Dennoch registrieren Diplomaten in Seoul und Tokio mit großer Aufmerksamkeit „atmosphärische“Entspannungssignale. So soll der junge Führer Nordkoreas seine Emissäre unterwiesen haben, mit dem Süden „ernsthafte und ehrliche“Verhandlungen zu führen, die zu einem „ersten Schritt für bessere Beziehungen“führen sollen. Stimmen diese Aussagen der Delegation aus Pjöngjang, hätte sich Diktator Kim erstmalig persönlich mit einem konkreten Auftrag eingeschaltet. Ein Scheitern der Gespräche ginge damit auch auf seine Kappe. In jedem Fall demonstriert er der internationalen Öffentlichkeit, dass Nordkorea sich de facto als ernst zu nehmende Atommacht begreift. Es ist vor allem ein Signal an die Vereinigten Staaten und Präsident Donald Trump. Kim Jong-un bezweckt mit seiner neuen Gesprächsbereitschaft eben auch deutlich zu machen, dass er sein Regime fest im Griff hat. Nebenbei versucht er vermutlich, einen Keil zwischen die militärisch Verbündeten Südkorea und die USA zu treiben. Der linksliberale Staatspräsident Moon Jae-in in Seoul könnte in Kims Kalkül die Rolle des Sanktionsbrechers spielen. Auch wenn Nordkorea tatsächlich seine Waffentechnologie weit vorangetrieben haben sollte – die ökonomischen Potenziale dieses bitterarmen und international weitgehend isolierten Landes sind begrenzt und bis zum Anschlag ausgereizt. Das Regime braucht zumindest eine Atempause, die es ihm erlaubt, das politische Gesicht zu wahren.

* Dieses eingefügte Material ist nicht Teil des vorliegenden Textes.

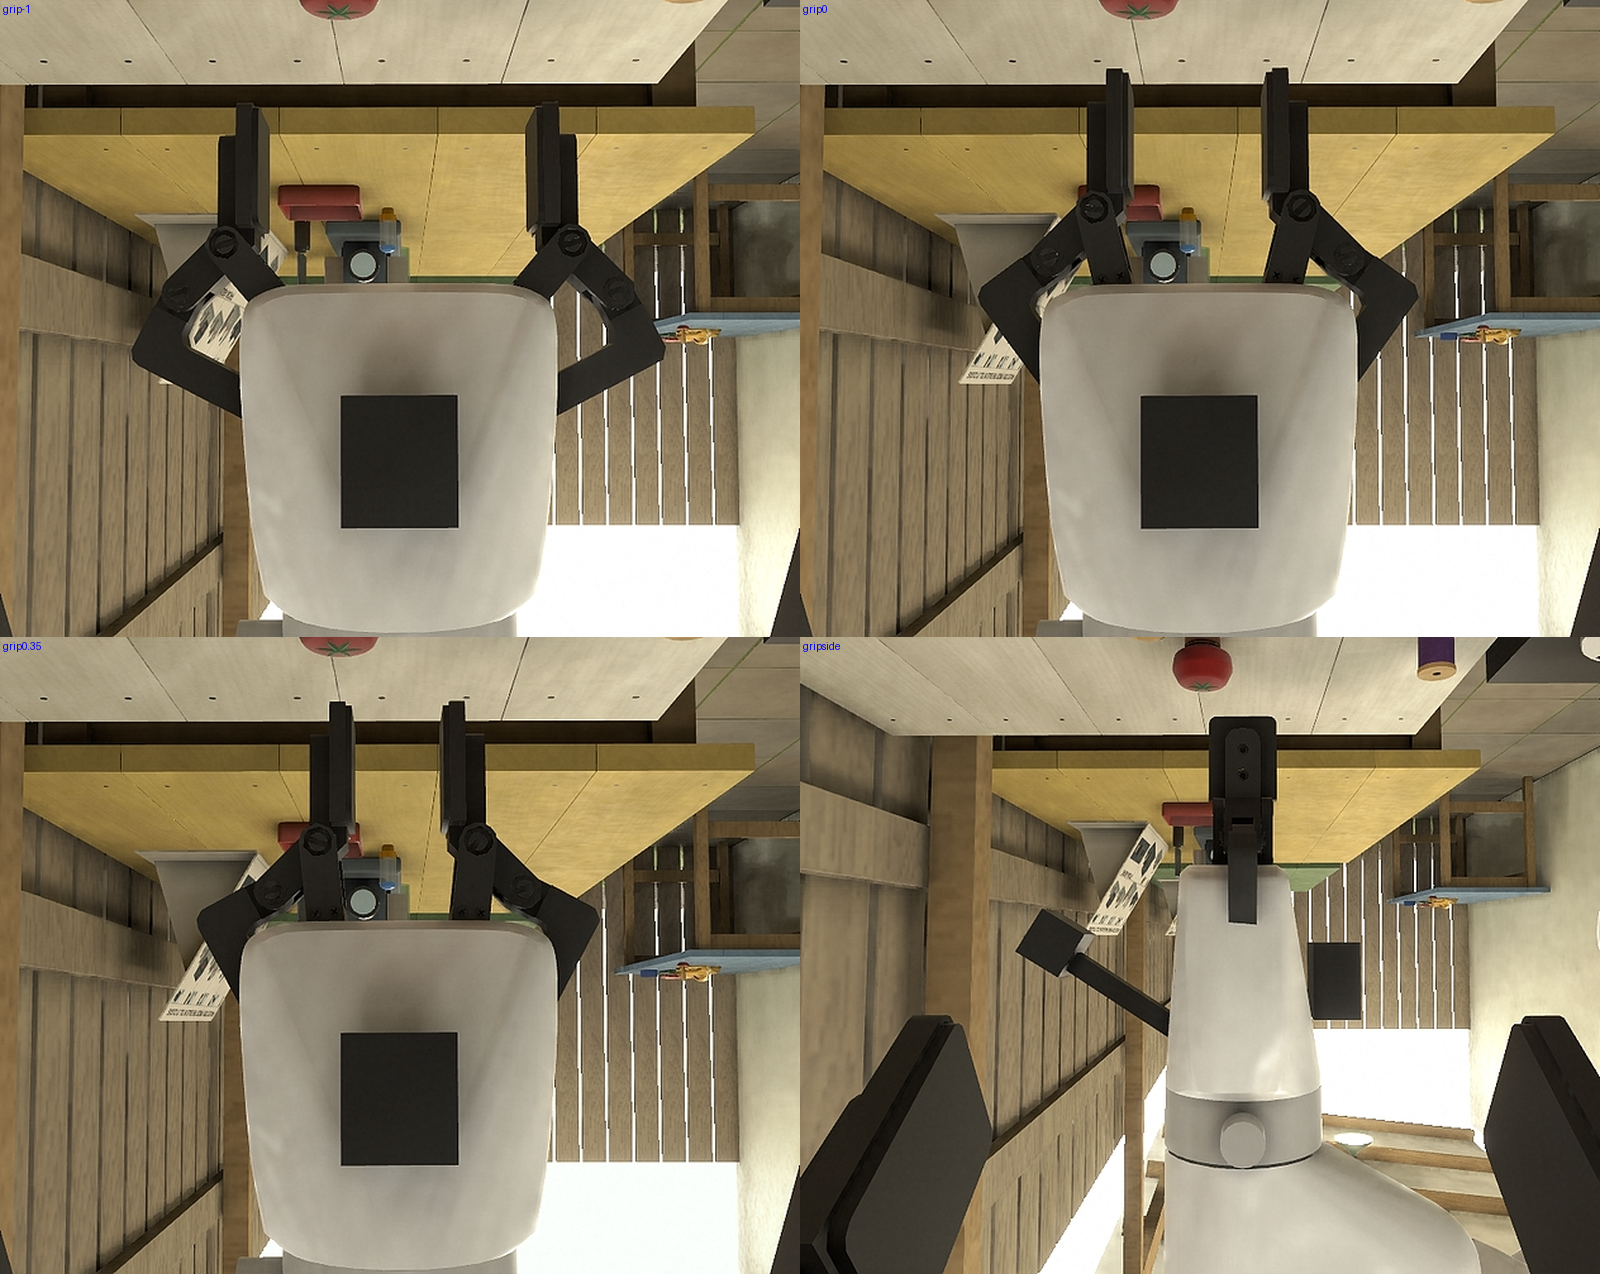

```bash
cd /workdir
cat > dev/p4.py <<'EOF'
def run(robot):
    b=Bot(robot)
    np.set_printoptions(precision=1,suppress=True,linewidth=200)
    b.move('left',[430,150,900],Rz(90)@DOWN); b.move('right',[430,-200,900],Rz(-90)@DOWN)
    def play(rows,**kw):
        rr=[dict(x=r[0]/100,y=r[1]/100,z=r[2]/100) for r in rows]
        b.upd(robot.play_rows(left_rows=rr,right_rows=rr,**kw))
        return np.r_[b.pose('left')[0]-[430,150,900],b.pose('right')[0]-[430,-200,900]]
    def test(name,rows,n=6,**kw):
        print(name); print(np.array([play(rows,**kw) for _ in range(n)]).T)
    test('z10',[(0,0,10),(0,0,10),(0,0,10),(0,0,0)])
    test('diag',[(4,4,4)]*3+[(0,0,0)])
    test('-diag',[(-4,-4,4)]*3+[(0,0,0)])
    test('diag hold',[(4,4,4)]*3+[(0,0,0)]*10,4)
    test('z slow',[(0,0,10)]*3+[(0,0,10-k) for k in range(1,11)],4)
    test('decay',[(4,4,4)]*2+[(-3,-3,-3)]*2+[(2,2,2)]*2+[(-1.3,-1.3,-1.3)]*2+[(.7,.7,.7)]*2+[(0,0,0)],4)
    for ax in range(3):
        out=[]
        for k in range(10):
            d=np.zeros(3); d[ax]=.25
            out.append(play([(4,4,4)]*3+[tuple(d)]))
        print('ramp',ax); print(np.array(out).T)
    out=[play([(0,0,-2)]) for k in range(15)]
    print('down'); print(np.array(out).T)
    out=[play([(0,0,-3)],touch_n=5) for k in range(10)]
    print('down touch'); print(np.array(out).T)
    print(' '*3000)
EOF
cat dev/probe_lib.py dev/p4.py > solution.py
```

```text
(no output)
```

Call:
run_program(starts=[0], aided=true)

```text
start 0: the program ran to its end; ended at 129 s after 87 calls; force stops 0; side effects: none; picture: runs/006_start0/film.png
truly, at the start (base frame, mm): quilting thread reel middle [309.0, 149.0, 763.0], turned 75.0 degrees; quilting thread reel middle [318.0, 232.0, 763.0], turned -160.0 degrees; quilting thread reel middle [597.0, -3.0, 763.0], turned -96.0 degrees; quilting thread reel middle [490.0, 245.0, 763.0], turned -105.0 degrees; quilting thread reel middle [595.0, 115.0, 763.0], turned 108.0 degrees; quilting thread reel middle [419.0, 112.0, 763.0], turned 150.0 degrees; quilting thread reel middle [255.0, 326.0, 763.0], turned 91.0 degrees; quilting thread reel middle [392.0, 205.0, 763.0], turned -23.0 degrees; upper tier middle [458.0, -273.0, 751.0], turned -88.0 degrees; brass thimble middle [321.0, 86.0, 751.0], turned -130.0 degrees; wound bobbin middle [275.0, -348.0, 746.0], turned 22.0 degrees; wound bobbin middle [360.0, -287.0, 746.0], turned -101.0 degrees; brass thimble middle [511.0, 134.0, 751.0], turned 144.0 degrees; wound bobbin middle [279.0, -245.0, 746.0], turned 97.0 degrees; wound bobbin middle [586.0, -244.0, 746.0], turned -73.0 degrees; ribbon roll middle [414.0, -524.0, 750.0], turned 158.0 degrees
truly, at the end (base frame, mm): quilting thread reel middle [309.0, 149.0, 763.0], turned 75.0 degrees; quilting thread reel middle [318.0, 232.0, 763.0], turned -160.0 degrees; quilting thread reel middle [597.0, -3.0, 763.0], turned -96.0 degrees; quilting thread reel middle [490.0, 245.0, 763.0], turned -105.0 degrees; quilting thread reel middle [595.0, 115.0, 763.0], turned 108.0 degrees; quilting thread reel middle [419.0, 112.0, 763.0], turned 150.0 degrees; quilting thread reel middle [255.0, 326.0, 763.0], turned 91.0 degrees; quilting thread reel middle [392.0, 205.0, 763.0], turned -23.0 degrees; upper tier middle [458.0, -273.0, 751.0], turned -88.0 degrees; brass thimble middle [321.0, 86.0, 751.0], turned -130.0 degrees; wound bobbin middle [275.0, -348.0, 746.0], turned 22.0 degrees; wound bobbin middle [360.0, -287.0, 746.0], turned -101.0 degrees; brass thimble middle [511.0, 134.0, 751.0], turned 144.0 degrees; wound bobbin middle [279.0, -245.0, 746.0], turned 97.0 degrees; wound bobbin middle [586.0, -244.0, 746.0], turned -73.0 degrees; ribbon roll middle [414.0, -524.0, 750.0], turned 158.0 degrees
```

Ein vorübergehender „Verzicht“auf weitere Atom- und Raketentests könnte den Weg für dringend benötigte Wirtschafts- und Nahrungsmittelhilfe aus dem Süden öffnen. Experten sind sich einig, dass es sich Kim Jong-un auf Dauer gar nicht leisten kann, den südkoreanischen Nachbarn immer mehr gegen sich aufzubringen. Das aktuelle Verhältnis zwischen beiden koreanischen Staaten ist alles andere als normal.
Auch 65 Jahre nach dem Waffenstillstand von Panmunjom befinden sich Nord- und Südkorea formell weiter im Kriegszustand, ein Friedensvertrag wurde nie geschlossen. Der Koreakrieg von 1950 bis 1953 zerriss Hunderttausende Familien. Private Kontakte sind auch heute schier unmöglich. Es gab zwar zwischenzeitlich Entspannungsphasen, aber sowohl der Tourismus als auch der gemeinsame Industriepark Kaesong liegen brach.